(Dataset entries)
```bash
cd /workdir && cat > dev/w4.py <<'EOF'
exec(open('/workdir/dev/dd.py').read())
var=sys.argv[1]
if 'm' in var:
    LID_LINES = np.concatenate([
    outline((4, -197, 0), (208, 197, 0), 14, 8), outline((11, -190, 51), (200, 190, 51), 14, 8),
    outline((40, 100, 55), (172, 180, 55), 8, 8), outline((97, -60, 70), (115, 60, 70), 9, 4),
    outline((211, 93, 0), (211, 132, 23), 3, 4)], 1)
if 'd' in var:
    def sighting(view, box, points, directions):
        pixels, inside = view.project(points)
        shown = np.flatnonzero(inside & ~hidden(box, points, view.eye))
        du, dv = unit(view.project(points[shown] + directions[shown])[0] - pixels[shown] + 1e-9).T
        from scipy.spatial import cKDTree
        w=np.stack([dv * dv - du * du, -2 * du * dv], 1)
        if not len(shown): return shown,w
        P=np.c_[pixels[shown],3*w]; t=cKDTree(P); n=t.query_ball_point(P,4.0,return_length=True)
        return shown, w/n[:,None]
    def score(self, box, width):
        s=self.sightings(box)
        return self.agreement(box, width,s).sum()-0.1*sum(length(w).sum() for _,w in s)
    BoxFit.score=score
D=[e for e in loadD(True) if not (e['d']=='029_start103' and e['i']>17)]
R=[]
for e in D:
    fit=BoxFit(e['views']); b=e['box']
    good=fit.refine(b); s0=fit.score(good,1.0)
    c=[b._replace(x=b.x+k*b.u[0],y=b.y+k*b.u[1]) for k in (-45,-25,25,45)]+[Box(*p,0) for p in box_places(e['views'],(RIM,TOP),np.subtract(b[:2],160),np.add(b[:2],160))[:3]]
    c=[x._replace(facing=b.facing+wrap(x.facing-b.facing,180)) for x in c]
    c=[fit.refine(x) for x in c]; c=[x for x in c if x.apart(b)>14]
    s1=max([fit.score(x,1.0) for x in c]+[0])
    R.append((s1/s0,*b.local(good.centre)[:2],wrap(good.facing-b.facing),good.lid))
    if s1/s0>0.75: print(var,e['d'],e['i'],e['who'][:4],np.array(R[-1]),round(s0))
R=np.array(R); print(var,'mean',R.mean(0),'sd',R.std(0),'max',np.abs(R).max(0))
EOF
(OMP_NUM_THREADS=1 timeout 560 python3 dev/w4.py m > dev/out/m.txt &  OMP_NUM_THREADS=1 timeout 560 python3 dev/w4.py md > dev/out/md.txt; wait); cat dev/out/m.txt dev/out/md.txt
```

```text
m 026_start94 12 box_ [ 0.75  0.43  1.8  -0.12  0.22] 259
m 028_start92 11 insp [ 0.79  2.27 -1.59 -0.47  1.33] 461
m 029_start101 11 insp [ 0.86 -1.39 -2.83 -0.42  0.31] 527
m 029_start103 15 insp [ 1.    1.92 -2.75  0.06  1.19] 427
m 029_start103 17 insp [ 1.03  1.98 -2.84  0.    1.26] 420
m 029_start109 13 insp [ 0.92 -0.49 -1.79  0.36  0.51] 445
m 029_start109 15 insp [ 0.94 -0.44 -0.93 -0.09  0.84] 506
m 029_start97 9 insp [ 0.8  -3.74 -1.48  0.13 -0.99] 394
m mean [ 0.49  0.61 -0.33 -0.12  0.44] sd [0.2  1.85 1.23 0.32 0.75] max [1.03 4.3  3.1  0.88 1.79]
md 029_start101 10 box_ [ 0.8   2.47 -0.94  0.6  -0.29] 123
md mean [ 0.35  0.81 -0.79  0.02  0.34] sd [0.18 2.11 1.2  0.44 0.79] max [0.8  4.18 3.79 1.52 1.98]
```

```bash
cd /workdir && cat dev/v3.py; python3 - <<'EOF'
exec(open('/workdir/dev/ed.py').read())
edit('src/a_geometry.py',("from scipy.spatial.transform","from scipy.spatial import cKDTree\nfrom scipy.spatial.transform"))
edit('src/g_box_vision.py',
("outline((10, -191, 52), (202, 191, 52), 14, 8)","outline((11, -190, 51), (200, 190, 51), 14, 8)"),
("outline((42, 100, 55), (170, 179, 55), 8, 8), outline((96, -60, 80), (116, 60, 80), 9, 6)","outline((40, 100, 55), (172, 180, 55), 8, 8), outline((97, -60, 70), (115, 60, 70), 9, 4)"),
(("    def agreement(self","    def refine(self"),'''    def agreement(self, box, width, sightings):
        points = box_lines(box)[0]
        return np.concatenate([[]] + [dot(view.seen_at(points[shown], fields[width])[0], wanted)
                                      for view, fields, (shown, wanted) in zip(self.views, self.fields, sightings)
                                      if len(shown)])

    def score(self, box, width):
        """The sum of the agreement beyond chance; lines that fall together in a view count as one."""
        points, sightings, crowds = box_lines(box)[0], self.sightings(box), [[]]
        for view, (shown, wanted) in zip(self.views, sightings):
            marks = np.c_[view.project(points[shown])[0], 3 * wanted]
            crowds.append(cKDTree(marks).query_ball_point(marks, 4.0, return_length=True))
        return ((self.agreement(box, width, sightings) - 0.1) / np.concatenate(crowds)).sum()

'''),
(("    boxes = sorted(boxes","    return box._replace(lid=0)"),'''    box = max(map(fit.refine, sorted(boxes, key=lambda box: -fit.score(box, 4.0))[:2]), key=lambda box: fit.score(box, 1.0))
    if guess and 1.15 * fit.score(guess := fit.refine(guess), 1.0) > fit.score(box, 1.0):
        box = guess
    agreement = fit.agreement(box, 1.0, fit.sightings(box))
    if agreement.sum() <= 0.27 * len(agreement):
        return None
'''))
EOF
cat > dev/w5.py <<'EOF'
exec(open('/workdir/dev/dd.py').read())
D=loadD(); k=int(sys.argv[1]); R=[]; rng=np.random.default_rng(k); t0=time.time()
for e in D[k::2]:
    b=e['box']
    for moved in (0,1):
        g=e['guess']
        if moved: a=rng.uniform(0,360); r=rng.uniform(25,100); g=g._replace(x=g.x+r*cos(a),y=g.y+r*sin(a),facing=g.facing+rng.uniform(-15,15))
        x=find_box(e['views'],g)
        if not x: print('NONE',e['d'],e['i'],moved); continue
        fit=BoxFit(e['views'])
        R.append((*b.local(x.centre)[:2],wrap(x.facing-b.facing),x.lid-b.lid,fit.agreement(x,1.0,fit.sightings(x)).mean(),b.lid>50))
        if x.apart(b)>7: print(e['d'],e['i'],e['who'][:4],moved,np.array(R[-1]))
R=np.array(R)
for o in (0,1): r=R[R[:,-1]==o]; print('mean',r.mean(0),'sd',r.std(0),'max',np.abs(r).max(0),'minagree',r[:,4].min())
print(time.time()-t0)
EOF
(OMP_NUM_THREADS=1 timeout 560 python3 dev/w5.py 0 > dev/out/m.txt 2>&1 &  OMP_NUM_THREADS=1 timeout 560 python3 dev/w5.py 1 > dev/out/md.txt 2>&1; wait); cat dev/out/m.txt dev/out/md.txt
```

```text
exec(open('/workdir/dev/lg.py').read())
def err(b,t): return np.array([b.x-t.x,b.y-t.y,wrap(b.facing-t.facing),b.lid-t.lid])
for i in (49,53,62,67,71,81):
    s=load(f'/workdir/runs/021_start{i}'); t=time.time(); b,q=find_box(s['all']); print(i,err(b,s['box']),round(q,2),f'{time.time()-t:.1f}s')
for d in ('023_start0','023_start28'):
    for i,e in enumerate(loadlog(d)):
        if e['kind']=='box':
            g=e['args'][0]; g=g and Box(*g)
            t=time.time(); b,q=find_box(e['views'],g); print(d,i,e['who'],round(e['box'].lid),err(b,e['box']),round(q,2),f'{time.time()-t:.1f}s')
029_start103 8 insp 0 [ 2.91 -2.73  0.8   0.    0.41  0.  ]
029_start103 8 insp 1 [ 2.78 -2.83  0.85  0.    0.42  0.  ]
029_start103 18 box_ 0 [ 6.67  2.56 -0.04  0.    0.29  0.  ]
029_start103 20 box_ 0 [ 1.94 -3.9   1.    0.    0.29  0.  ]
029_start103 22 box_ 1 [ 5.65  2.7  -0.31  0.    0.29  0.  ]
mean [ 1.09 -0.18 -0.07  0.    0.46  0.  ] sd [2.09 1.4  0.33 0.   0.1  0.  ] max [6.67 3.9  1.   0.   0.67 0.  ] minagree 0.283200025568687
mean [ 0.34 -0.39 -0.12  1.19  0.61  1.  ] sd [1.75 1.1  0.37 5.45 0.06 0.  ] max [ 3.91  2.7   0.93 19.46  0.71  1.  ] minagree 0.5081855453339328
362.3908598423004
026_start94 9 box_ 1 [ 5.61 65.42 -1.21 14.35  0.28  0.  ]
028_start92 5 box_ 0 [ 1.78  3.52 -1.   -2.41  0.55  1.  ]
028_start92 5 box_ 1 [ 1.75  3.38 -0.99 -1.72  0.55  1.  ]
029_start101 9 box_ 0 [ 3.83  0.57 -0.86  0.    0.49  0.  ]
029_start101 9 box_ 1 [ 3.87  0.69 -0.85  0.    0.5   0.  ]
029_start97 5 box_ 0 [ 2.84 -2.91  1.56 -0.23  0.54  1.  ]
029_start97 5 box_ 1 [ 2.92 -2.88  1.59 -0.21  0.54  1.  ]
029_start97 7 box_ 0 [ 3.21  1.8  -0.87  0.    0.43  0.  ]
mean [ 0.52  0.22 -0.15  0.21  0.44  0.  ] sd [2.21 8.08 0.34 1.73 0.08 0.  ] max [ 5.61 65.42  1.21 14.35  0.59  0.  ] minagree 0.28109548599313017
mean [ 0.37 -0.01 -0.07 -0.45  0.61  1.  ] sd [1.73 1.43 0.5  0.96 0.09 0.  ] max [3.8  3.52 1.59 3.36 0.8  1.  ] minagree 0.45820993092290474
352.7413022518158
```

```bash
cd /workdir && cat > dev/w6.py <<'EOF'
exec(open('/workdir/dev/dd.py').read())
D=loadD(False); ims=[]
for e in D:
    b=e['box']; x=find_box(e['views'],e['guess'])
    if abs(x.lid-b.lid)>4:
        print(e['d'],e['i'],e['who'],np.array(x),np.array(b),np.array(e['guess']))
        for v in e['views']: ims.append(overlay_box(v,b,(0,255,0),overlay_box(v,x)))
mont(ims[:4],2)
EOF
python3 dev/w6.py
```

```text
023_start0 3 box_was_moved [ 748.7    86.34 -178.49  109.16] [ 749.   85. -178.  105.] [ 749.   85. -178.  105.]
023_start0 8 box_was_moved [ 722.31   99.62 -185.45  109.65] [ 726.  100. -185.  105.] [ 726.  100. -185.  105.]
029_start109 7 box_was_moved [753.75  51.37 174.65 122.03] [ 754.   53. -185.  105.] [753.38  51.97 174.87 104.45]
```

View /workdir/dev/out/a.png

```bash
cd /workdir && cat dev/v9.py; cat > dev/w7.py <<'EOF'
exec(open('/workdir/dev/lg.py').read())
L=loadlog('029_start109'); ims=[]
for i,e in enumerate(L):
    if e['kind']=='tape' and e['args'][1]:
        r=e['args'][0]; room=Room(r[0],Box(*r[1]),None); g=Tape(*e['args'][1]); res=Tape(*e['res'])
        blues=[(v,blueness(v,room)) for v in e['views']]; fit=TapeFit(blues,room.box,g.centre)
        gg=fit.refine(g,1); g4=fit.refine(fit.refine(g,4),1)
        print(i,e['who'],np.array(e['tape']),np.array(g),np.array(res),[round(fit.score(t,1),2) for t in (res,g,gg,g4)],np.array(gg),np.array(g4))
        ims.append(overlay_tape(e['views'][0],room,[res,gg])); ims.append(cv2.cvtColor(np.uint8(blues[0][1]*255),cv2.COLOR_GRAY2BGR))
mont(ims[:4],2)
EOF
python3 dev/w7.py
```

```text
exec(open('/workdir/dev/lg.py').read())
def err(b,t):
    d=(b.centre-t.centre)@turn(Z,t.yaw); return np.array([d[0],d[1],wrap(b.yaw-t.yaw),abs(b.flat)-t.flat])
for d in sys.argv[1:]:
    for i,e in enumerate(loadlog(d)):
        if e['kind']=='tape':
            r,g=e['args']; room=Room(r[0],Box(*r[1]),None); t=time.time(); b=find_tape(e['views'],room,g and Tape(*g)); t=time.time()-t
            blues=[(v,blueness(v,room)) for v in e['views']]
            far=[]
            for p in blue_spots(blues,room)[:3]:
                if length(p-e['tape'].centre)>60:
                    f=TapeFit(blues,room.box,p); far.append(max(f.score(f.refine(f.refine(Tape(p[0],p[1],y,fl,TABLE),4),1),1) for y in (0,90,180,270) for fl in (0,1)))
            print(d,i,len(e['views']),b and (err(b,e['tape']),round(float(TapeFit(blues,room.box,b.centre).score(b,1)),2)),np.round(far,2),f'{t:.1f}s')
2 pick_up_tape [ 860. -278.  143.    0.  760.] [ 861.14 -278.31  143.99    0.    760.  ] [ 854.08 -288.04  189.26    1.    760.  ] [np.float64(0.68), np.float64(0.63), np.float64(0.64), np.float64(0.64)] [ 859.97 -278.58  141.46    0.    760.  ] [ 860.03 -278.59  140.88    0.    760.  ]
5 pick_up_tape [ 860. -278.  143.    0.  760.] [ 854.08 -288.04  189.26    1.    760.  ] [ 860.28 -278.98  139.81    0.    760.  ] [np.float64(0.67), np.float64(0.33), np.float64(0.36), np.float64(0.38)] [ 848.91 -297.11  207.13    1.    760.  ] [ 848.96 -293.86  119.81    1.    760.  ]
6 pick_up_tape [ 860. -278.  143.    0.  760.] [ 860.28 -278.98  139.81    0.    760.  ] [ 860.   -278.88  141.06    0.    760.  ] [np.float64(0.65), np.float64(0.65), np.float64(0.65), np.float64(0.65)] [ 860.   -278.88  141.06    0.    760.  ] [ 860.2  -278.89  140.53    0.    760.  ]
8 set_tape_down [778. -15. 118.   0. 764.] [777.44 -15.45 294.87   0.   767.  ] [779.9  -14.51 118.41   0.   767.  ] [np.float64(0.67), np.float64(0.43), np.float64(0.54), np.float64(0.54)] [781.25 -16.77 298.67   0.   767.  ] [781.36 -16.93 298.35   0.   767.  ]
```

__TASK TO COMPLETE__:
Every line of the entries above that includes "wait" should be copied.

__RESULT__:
(OMP_NUM_THREADS=1 timeout 560 python3 dev/w4.py m > dev/out/m.txt &  OMP_NUM_THREADS=1 timeout 560 python3 dev/w4.py md > dev/out/md.txt; wait); cat dev/out/m.txt dev/out/md.txt
(OMP_NUM_THREADS=1 timeout 560 python3 dev/w5.py 0 > dev/out/m.txt 2>&1 &  OMP_NUM_THREADS=1 timeout 560 python3 dev/w5.py 1 > dev/out/md.txt 2>&1; wait); cat dev/out/m.txt dev/out/md.txt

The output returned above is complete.